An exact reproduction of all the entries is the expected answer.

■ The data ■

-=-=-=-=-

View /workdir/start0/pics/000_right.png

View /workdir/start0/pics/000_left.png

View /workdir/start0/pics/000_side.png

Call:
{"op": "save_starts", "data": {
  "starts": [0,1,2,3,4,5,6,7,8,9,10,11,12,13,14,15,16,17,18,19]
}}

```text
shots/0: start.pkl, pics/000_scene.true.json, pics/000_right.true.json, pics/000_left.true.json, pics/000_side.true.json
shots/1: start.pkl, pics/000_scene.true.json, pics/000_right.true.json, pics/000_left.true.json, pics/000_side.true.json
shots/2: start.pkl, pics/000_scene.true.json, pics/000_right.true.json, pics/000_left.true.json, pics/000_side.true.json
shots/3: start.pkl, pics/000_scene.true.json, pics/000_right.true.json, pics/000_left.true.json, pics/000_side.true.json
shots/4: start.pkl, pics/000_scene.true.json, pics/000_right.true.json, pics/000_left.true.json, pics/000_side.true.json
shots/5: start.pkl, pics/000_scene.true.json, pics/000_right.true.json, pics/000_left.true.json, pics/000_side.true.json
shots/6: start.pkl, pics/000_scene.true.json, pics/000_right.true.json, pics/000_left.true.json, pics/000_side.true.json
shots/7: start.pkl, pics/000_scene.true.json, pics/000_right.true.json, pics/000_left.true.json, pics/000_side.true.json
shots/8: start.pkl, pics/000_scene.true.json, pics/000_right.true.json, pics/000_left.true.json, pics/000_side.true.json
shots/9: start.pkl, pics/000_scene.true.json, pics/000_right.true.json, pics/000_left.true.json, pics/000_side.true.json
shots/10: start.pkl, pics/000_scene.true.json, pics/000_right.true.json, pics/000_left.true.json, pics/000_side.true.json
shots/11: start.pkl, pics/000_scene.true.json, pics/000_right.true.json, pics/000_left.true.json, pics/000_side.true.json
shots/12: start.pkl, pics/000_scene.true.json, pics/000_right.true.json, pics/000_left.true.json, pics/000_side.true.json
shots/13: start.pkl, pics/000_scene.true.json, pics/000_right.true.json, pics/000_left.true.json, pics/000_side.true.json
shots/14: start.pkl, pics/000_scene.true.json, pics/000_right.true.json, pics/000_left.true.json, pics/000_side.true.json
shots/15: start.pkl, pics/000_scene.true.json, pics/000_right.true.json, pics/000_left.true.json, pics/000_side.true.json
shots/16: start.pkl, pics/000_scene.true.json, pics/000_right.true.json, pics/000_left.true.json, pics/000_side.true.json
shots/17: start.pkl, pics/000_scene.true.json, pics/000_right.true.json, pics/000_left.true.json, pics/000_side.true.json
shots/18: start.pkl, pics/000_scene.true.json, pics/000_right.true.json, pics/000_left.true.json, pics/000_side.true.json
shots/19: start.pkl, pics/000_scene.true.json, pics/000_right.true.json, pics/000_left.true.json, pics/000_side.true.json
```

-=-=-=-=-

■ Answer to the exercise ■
View /workdir/start0/pics/000_right.png

View /workdir/start0/pics/000_left.png

View /workdir/start0/pics/000_side.png

Call:
{"op": "save_starts", "data": {
  "starts": [0,1,2,3,4,5,6,7,8,9,10,11,12,13,14,15,16,17,18,19]
}}

```text
shots/0: start.pkl, pics/000_scene.true.json, pics/000_right.true.json, pics/000_left.true.json, pics/000_side.true.json
shots/1: start.pkl, pics/000_scene.true.json, pics/000_right.true.json, pics/000_left.true.json, pics/000_side.true.json
shots/2: start.pkl, pics/000_scene.true.json, pics/000_right.true.json, pics/000_left.true.json, pics/000_side.true.json
shots/3: start.pkl, pics/000_scene.true.json, pics/000_right.true.json, pics/000_left.true.json, pics/000_side.true.json
shots/4: start.pkl, pics/000_scene.true.json, pics/000_right.true.json, pics/000_left.true.json, pics/000_side.true.json
shots/5: start.pkl, pics/000_scene.true.json, pics/000_right.true.json, pics/000_left.true.json, pics/000_side.true.json
shots/6: start.pkl, pics/000_scene.true.json, pics/000_right.true.json, pics/000_left.true.json, pics/000_side.true.json
shots/7: start.pkl, pics/000_scene.true.json, pics/000_right.true.json, pics/000_left.true.json, pics/000_side.true.json
shots/8: start.pkl, pics/000_scene.true.json, pics/000_right.true.json, pics/000_left.true.json, pics/000_side.true.json
shots/9: start.pkl, pics/000_scene.true.json, pics/000_right.true.json, pics/000_left.true.json, pics/000_side.true.json
shots/10: start.pkl, pics/000_scene.true.json, pics/000_right.true.json, pics/000_left.true.json, pics/000_side.true.json
shots/11: start.pkl, pics/000_scene.true.json, pics/000_right.true.json, pics/000_left.true.json, pics/000_side.true.json
shots/12: start.pkl, pics/000_scene.true.json, pics/000_right.true.json, pics/000_left.true.json, pics/000_side.true.json
shots/13: start.pkl, pics/000_scene.true.json, pics/000_right.true.json, pics/000_left.true.json, pics/000_side.true.json
shots/14: start.pkl, pics/000_scene.true.json, pics/000_right.true.json, pics/000_left.true.json, pics/000_side.true.json
shots/15: start.pkl, pics/000_scene.true.json, pics/000_right.true.json, pics/000_left.true.json, pics/000_side.true.json
shots/16: start.pkl, pics/000_scene.true.json, pics/000_right.true.json, pics/000_left.true.json, pics/000_side.true.json
shots/17: start.pkl, pics/000_scene.true.json, pics/000_right.true.json, pics/000_left.true.json, pics/000_side.true.json
shots/18: start.pkl, pics/000_scene.true.json, pics/000_right.true.json, pics/000_left.true.json, pics/000_side.true.json
shots/19: start.pkl, pics/000_scene.true.json, pics/000_right.true.json, pics/000_left.true.json, pics/000_side.true.json
```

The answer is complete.